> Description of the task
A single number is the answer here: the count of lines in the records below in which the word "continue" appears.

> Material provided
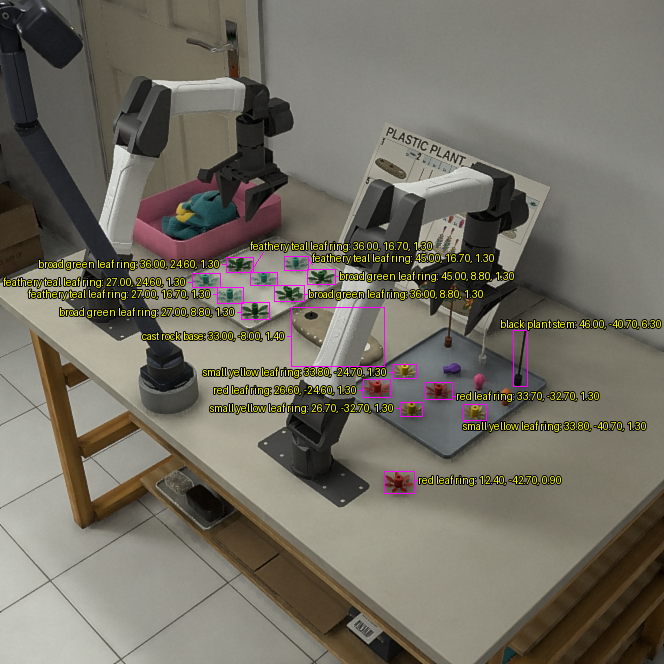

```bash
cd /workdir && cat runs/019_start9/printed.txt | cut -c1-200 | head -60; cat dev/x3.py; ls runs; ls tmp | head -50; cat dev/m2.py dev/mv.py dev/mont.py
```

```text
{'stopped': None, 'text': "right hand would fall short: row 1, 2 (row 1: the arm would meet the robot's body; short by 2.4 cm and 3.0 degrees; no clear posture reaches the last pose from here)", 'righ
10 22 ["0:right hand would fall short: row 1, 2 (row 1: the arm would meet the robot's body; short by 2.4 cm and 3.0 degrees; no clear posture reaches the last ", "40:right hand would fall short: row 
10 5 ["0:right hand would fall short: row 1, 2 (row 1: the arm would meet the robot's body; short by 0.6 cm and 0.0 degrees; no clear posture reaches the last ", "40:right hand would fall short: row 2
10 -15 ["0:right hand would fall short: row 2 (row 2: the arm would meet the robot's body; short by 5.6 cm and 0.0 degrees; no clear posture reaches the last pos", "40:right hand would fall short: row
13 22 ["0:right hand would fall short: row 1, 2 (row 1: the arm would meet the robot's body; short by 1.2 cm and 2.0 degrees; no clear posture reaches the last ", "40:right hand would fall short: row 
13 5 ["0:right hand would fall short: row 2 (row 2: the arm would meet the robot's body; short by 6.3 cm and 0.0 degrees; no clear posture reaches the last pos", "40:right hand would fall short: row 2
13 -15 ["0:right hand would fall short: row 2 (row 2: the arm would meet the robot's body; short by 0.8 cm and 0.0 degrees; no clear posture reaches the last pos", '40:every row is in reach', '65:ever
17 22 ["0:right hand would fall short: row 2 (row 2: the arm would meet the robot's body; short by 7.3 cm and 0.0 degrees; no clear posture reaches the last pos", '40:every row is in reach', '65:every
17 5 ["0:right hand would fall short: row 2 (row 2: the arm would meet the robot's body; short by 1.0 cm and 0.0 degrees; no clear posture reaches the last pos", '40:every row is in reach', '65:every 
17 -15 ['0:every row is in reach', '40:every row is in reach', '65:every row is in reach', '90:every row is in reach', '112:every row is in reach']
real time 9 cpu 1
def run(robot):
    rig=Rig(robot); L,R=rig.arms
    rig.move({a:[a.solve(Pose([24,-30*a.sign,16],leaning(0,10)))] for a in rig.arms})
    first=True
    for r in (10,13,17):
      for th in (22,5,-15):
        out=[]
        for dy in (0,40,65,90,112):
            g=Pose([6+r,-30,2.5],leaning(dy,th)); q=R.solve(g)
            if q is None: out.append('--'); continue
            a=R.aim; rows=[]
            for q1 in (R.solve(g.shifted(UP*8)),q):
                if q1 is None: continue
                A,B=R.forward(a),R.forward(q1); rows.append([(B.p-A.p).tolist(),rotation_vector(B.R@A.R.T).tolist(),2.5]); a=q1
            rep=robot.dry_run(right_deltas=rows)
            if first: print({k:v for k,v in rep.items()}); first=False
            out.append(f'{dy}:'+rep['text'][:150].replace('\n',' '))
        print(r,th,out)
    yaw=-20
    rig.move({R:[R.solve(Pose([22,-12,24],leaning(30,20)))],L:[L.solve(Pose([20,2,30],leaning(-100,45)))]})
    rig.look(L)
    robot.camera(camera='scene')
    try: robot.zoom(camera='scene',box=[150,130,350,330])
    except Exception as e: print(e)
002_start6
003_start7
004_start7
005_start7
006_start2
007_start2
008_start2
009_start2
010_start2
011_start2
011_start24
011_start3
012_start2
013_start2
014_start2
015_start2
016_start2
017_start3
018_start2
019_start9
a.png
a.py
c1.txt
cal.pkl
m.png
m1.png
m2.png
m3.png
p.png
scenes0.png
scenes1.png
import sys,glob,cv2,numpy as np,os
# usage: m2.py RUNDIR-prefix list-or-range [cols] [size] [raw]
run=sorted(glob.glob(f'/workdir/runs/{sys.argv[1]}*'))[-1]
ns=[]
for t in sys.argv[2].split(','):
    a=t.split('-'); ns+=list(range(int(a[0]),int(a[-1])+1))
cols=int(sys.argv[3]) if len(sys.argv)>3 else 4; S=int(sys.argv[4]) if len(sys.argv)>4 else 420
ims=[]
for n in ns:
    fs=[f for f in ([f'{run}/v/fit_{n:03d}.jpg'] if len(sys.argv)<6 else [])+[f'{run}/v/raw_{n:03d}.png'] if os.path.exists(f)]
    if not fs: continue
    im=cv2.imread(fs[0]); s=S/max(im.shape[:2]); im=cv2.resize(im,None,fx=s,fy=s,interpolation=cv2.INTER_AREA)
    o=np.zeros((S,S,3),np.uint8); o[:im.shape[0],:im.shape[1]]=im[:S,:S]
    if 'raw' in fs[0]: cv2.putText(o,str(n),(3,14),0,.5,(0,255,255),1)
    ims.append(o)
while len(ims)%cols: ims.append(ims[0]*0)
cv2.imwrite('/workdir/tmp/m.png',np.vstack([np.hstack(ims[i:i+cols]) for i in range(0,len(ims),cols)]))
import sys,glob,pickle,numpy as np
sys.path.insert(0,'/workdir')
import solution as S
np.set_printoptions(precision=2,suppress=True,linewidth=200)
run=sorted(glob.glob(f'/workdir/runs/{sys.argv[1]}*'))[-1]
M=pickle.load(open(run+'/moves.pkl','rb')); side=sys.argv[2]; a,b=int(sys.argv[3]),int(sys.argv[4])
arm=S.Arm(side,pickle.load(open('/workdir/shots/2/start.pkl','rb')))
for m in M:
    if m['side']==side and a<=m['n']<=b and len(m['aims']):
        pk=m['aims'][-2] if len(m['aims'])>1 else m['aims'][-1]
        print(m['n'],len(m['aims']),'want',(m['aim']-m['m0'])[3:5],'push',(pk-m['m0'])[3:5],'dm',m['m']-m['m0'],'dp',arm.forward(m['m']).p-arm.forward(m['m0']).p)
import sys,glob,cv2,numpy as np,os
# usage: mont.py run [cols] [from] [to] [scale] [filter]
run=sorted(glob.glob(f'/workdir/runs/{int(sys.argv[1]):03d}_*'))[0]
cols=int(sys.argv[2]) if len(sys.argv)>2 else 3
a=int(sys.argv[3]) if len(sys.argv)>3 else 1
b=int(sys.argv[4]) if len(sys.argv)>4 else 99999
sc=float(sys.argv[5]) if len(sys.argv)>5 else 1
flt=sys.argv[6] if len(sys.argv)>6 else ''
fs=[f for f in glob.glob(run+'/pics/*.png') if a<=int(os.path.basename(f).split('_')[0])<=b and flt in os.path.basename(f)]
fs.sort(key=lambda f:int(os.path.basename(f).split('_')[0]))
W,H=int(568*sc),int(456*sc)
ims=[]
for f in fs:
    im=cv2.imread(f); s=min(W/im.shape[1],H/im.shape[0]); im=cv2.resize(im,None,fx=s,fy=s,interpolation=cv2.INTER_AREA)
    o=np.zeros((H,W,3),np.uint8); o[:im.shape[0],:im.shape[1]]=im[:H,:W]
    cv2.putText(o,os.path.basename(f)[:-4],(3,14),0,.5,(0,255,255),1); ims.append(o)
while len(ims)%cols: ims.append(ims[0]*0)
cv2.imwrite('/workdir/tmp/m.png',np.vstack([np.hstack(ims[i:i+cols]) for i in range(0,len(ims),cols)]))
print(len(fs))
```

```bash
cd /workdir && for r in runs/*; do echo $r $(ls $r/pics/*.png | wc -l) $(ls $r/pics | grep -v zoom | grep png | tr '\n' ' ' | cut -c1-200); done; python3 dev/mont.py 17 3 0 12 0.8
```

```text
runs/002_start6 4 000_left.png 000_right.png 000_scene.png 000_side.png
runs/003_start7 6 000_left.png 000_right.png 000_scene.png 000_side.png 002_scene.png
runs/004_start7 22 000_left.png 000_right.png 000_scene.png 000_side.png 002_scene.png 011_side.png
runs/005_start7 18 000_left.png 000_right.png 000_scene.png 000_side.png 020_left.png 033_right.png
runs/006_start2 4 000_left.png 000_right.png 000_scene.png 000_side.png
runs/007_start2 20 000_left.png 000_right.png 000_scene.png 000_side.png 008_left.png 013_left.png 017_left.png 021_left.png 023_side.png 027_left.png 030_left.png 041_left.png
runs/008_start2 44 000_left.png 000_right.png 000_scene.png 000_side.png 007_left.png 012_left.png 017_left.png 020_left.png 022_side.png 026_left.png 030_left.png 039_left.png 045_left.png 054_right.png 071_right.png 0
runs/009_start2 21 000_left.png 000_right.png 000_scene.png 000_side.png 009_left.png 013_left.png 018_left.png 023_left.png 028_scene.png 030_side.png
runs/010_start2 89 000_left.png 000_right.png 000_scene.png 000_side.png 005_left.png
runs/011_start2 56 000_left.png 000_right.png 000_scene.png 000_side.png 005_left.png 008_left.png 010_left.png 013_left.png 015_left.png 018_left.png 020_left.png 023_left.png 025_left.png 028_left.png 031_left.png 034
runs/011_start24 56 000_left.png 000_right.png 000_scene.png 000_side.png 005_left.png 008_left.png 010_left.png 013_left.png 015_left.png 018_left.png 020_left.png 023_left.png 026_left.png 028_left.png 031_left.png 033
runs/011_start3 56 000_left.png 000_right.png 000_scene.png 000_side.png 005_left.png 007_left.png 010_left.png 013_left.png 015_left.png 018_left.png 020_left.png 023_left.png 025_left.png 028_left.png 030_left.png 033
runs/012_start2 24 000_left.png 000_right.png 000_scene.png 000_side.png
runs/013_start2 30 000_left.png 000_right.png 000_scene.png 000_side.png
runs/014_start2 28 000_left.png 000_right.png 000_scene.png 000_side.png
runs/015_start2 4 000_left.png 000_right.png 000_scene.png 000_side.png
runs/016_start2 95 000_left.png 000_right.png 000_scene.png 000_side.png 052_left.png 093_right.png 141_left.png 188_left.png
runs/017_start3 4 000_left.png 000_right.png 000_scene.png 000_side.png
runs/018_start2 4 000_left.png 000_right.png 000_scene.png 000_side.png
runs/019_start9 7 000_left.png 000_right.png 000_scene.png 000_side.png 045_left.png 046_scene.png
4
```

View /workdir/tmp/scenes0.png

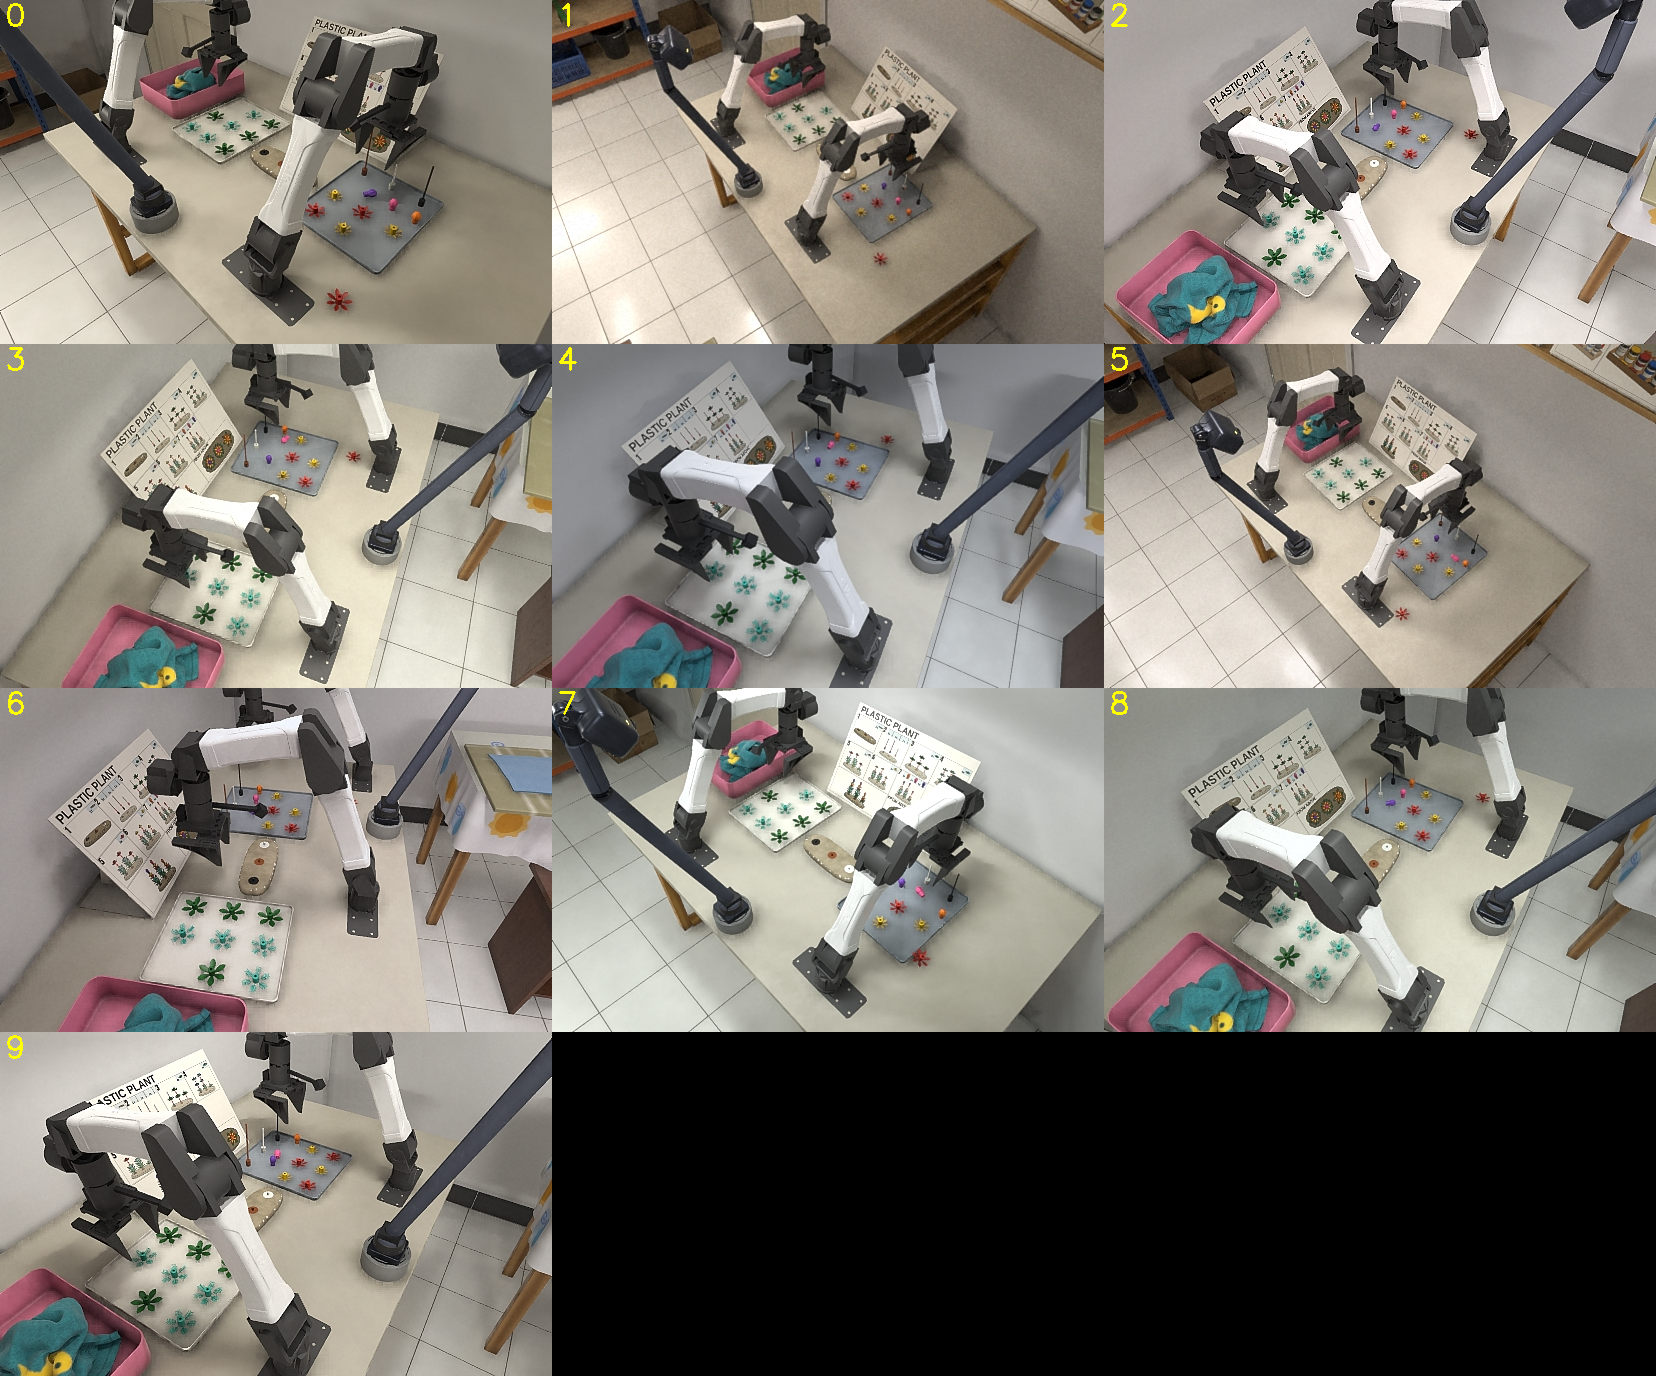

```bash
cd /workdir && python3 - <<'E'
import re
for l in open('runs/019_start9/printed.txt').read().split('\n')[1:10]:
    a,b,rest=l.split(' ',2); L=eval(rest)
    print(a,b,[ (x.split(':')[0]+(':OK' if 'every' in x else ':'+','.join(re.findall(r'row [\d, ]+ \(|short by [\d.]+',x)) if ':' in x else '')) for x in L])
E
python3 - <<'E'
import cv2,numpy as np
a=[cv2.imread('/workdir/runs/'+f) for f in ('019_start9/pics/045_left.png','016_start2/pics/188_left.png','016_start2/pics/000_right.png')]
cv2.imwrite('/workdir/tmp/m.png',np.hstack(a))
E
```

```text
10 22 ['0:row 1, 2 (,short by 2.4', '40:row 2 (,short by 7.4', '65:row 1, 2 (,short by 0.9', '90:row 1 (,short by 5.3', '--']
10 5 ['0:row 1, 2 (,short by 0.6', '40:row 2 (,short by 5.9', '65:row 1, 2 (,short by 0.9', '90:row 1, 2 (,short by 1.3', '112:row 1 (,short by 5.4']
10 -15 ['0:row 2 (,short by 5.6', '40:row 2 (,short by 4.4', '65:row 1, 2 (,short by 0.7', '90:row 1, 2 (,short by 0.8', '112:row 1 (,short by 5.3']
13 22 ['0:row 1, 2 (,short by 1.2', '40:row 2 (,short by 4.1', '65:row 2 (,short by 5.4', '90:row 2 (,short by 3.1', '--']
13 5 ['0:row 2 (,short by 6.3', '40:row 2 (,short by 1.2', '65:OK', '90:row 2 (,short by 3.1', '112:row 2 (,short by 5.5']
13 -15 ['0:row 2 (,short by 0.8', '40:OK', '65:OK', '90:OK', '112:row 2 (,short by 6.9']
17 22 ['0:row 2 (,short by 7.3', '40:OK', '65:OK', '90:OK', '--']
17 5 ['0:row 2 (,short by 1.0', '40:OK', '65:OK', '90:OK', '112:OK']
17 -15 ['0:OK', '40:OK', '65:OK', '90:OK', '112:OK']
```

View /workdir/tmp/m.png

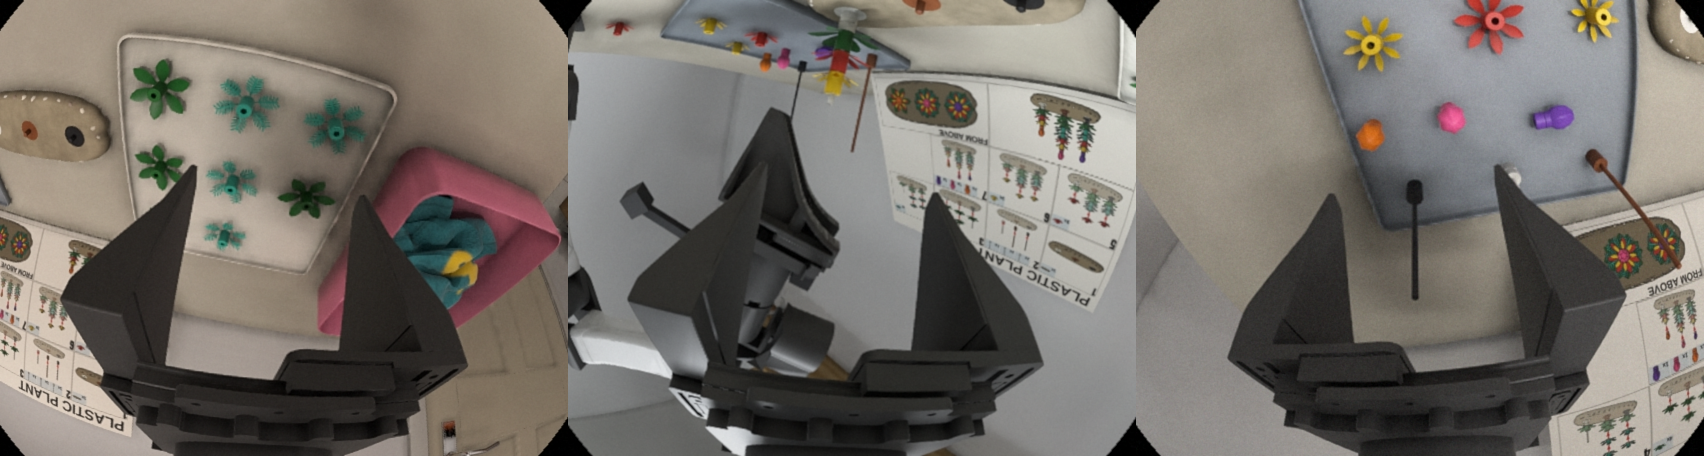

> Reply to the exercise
3